Article par Marie-Lucie VANLERBERGHE , le 14/12/2006 à 09h31 , modifié le 14/12/2006 à 16h53 0 commentaire

Il commence déjà à vous tanner pour avoir à Noël le jouet à la mode... Or, il se trouve que ce jouet en particulier n'est pas à votre goût ! Entre le désir de lui faire plaisir et celui d'être cohérent avec vos valeurs, pas facile de choisir... Faut-il lui faire ce cadeau à contre-cœur ? Prendre le risque de le décevoir ? Plurielles a recueilli vos témoignages et l'avis de Christine Brunet, psychologue.

Le pantalon baggy
" Mon fils de 12 ans m'a réclamé des vêtements " Baggy ", ces pantalons très larges qui tombent sur les fesses et ne me plaisent pas... Mais pour lesquels j'ai cédé en souvenir de l'adolescente que j'étais à son âge.
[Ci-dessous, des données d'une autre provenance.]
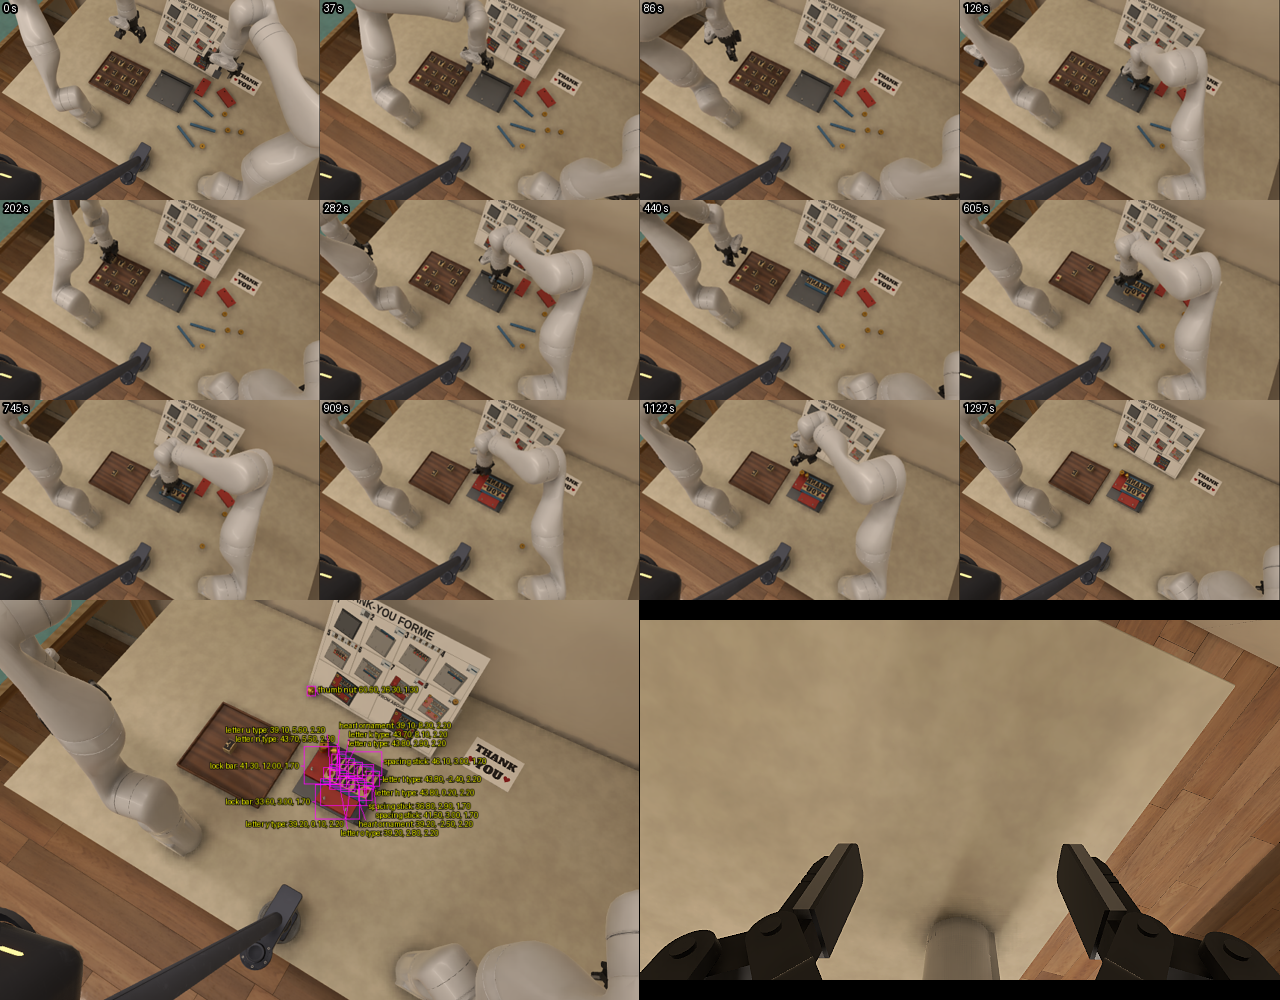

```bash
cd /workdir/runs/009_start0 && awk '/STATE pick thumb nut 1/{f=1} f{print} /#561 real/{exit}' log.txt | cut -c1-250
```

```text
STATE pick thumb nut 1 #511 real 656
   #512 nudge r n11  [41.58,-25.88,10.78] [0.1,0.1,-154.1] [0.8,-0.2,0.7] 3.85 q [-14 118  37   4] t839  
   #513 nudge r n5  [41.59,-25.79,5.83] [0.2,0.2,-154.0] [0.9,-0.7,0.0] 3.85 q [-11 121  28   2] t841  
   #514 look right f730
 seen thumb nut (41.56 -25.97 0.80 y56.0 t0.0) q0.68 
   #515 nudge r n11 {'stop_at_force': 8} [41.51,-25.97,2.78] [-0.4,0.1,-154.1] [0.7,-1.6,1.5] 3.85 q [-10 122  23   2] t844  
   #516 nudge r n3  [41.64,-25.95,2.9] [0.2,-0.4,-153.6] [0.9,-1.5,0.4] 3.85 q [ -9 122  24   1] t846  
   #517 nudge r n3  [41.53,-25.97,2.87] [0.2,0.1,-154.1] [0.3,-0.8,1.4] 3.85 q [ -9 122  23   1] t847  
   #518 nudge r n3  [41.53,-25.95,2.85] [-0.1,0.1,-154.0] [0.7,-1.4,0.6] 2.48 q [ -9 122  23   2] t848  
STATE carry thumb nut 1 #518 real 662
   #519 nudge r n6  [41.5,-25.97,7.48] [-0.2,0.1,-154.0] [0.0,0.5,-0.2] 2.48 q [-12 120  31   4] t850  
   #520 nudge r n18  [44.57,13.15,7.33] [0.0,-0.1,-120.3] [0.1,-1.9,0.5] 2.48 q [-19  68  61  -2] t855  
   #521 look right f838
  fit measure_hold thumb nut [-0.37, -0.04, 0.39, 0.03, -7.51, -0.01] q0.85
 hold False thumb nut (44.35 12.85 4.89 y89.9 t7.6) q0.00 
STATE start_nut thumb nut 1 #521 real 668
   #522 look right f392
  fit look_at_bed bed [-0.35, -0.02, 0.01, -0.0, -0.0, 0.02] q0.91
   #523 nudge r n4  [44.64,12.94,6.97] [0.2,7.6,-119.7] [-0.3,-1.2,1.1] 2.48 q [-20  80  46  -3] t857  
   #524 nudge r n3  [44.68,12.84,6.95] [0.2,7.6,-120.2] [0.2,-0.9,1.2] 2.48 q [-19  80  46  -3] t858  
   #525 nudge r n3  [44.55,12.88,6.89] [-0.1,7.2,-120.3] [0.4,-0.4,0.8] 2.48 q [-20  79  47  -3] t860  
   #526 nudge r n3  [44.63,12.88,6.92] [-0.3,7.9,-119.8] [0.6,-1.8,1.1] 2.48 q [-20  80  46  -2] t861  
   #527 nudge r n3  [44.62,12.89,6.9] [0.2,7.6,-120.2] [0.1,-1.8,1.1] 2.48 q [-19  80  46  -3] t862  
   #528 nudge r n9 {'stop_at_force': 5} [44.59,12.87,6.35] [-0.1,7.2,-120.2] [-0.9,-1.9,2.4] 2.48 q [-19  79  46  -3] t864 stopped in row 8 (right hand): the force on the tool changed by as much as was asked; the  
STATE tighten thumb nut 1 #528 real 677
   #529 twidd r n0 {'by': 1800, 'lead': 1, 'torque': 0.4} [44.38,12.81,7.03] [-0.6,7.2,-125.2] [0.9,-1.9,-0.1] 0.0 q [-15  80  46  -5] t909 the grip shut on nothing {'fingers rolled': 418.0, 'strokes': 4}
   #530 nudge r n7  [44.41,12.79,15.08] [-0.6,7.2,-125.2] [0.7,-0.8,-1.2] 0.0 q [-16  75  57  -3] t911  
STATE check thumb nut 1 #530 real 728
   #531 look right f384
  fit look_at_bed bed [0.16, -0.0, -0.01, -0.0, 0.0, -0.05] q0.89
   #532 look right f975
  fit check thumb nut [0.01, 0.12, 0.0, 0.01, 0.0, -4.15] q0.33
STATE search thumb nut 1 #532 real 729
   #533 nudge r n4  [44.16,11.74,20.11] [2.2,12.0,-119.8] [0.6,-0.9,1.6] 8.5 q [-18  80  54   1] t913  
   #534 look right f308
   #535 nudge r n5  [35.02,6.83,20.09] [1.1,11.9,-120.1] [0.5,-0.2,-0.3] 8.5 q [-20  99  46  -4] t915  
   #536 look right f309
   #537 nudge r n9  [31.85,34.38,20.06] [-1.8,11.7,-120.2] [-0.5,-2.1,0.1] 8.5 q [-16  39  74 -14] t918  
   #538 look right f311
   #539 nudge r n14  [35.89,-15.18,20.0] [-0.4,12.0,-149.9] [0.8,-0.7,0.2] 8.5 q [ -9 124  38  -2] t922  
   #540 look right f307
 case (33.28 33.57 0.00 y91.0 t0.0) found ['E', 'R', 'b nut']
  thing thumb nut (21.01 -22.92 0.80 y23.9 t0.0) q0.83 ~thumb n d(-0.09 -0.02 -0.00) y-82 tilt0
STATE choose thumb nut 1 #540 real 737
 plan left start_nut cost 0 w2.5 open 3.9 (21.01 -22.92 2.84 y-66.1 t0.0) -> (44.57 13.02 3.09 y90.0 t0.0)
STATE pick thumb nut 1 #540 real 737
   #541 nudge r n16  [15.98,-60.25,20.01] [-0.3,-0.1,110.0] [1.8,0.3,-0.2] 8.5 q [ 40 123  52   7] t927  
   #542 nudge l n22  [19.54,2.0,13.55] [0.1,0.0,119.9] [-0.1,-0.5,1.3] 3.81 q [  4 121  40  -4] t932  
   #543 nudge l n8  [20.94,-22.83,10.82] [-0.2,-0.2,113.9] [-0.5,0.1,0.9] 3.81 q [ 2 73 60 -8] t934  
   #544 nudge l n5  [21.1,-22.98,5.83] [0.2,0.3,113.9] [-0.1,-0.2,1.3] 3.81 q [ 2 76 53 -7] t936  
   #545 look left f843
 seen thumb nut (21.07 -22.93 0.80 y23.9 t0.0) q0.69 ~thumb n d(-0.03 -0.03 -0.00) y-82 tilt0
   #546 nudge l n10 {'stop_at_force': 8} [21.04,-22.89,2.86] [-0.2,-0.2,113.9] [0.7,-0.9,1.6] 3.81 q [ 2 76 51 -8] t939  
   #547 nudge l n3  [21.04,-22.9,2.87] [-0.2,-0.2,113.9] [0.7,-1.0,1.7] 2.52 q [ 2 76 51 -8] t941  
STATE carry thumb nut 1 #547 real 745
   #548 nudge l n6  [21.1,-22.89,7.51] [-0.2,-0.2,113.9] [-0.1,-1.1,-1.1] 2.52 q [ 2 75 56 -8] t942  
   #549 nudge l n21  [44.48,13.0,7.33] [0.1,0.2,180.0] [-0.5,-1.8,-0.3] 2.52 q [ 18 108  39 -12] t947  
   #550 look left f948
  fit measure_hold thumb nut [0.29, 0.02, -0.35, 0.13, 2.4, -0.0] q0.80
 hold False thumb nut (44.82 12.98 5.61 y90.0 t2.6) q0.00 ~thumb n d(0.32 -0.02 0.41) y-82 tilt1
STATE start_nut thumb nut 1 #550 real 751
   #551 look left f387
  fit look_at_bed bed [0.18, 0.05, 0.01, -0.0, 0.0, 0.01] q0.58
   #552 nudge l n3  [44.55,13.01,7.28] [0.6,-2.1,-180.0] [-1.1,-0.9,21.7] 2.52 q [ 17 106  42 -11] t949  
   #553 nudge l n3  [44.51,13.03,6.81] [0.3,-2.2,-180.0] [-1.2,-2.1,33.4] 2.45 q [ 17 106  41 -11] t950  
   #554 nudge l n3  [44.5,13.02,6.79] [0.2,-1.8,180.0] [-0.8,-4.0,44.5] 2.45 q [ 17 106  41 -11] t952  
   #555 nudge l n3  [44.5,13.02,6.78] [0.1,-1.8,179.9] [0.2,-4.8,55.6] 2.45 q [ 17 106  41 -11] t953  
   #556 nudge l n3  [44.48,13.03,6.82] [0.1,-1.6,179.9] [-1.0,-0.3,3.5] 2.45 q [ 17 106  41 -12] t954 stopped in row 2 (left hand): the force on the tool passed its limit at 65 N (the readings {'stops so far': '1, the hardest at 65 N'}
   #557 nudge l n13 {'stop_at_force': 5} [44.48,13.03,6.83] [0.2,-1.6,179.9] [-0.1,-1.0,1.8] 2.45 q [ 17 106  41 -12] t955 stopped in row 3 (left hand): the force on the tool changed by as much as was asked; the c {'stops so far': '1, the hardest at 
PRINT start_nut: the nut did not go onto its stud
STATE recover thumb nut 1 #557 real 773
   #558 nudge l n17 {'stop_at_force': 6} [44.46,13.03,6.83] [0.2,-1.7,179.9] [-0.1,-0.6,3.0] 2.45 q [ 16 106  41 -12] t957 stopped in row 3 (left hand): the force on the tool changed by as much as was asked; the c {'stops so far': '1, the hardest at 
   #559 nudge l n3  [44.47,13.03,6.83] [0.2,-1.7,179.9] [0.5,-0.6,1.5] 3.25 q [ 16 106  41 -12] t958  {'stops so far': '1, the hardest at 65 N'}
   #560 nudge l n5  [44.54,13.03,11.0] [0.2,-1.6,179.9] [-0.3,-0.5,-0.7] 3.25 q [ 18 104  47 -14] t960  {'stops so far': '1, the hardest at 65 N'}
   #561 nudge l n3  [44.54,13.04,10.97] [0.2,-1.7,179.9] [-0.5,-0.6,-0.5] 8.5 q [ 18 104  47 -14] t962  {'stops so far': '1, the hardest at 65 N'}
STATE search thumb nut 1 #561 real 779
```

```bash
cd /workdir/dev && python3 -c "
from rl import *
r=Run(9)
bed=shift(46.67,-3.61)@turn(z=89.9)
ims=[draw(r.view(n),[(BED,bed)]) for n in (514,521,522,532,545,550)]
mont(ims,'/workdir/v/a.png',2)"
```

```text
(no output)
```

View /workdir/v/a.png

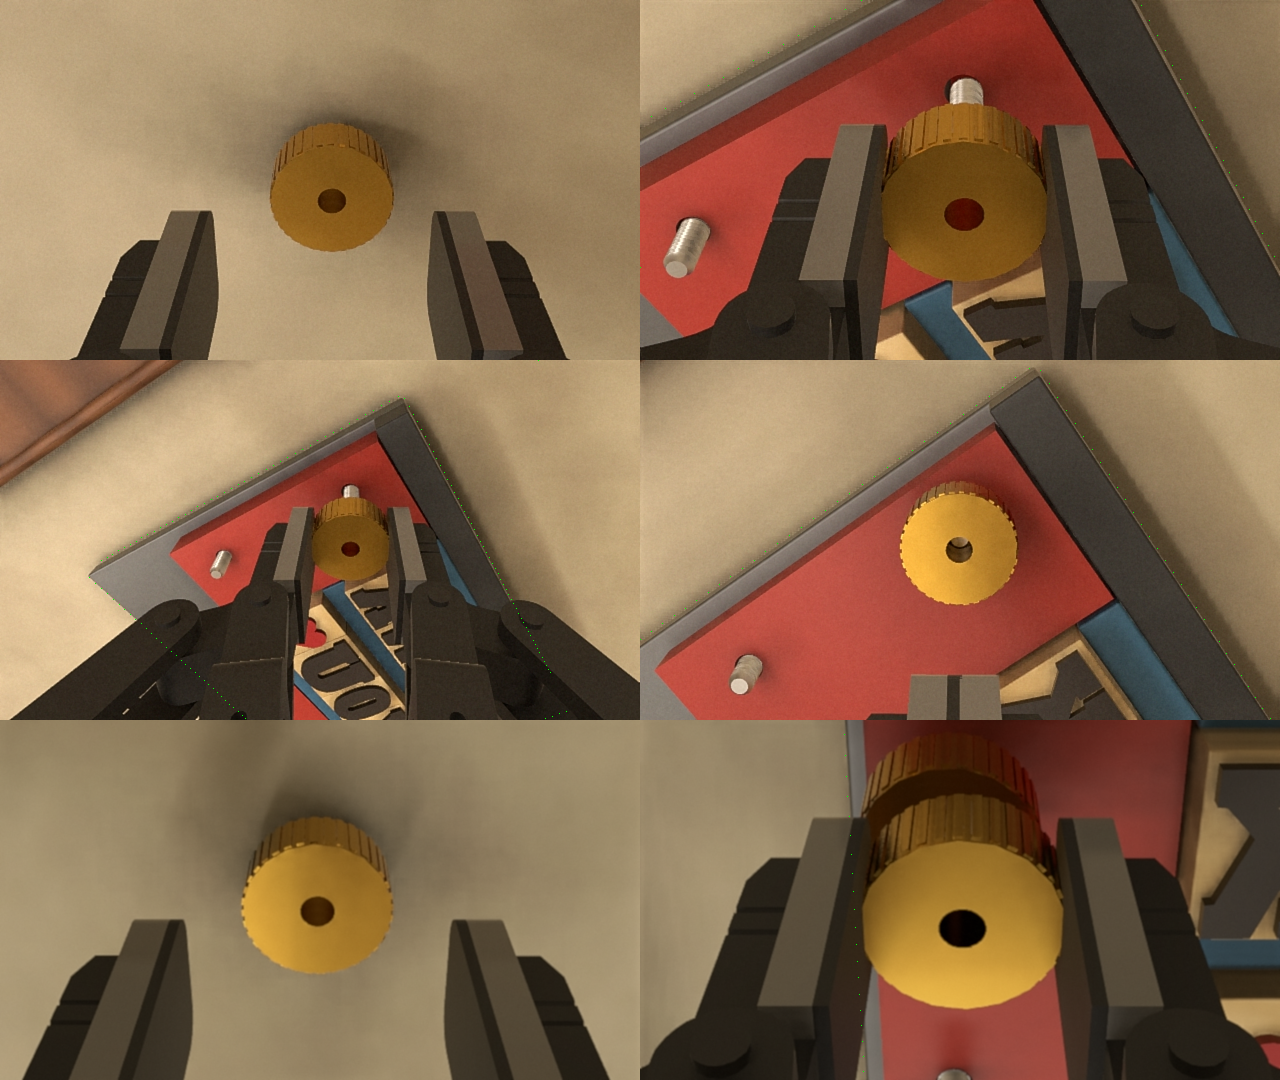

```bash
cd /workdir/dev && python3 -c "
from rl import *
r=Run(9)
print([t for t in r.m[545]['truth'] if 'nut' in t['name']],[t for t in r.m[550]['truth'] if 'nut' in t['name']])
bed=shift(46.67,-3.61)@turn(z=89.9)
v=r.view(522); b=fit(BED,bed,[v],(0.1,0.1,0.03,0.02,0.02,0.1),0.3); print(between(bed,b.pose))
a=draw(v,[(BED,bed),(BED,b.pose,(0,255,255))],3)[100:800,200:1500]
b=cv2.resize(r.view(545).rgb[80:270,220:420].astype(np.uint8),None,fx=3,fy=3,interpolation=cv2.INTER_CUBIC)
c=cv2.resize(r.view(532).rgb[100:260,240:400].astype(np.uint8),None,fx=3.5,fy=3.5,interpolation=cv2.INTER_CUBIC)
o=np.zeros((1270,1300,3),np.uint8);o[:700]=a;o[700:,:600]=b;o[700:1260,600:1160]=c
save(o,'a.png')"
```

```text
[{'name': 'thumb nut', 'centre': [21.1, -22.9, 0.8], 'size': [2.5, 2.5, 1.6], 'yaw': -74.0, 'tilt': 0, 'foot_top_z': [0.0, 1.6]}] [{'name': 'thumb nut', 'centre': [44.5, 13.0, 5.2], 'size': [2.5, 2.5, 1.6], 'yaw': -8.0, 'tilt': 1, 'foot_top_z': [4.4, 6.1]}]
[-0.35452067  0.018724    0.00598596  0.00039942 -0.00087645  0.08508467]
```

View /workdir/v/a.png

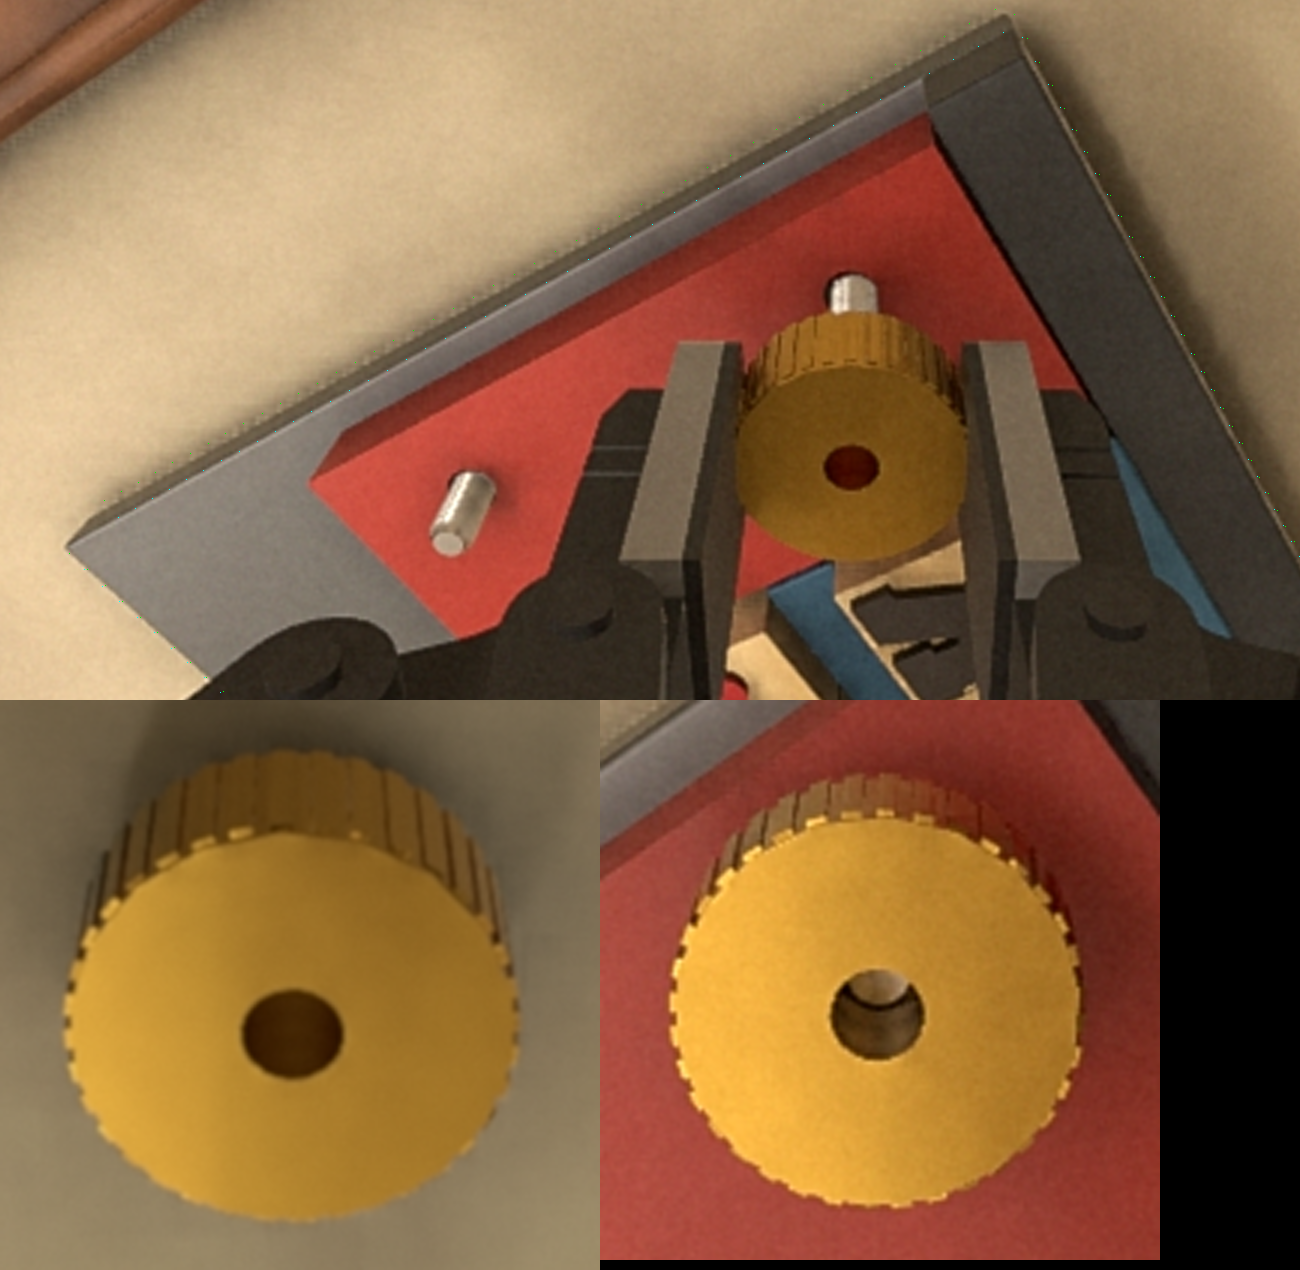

Je résiste encore pour le téléphone mobile et une console de jeu moderne. Il possède déjà l'ancien modèle devant lequel il passe des heures. Pour Noël, je préfère lui offrir un vélo, même si c'est plus cher. Au moins il se dépense à l'extérieur ! "
Géraldine, maman de Paul, 12 ans.

L'avis du psy : " Cette maman fait la démarche sympathique de se souvenir de son adolescence. Elle a pourtant raison de ne pas céder sur la nouvelle console puisque son fils en a déjà une. Quant au portable, il n'est pas indispensable à son âge, et fait souvent l'objet de racket dans les collèges. En achetant un pantalon Baggy à son adolescent, cette maman peut ajouter une explication sur le fait qu'il ne peut pas porter ce pantalon en toutes circonstances. " OK pour le week-end avec les copains, mais sûrement pas à l'anniversaire de Mamie... "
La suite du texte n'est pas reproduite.